The Uighurs had traveled to Afghanistan, where they joined training camps run by a Uighur separatist group. After the United States launched a military offensive in Afghanistan, they fled to Pakistan, where they were captured by Pakistani and other coalition forces and brought to Guantanamo. Eventually they were cleared of being enemy combatants, and a federal judge ordered that they be released in this country where there is a vibrant Uighur community. But an appeals court reversed that decision and the Supreme Court refused to take their case.

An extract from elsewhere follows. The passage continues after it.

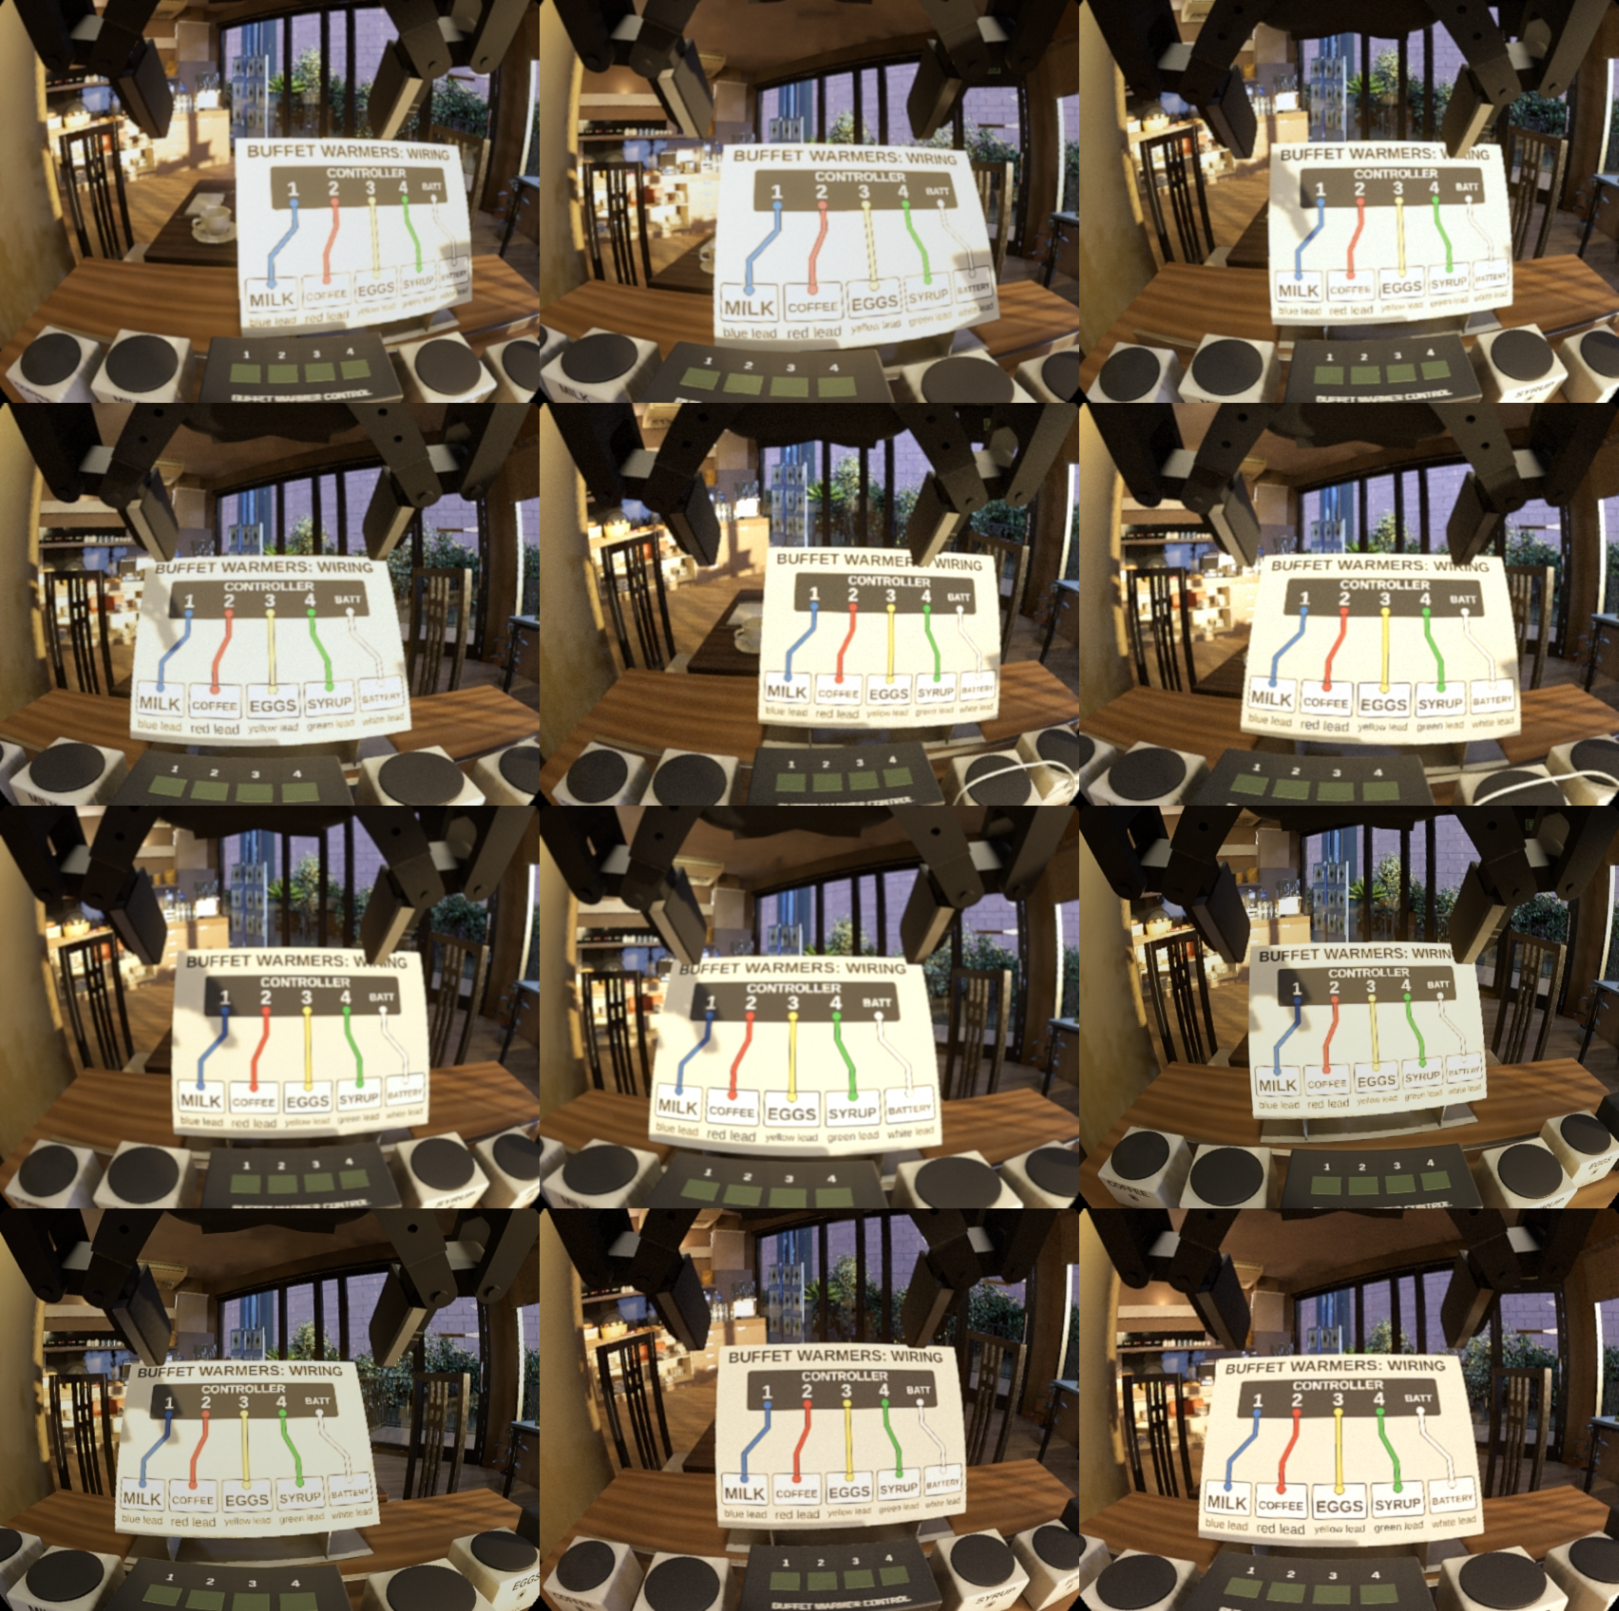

The last of the Uighurs -- Yusef Abbas, Saidullah Khalik and Hajiakbar Abdul Ghuper -- were flown to Slovakia. Other Uighurs have ended up in Albania, Switzerland, Palau, Bermuda and El Salvador. Given Congress' determination that Guantanamo inmates not be released in the United States – or confined here, for that matter -- it was probably unrealistic for them to expect to find a haven in this country. But resettling them in the U.S. would have been compassionate compensation for their long imprisonment under what were essentially false pretenses.
The Uighurs’ release is part of a larger mini-exodus from Guantanamo that is likely to accelerate now that Congress has loosened restrictions on transferring inmates abroad. But President Obama’s moldy promise to close Guantanamo is still far from being redeemed. The administration continues to insist that some inmates are too dangerous to be released and can’t be put on trial (though Obama suggested vaguely last year that their status could “be resolved, consistent with our commitment to the rule of law.”) And Congress continues to block the transfer of those hard-core inmates to even a maximum-security prison in the U.S.
But at least the last of the Uighurs have gotten their release – even if it means settling in Slovakia.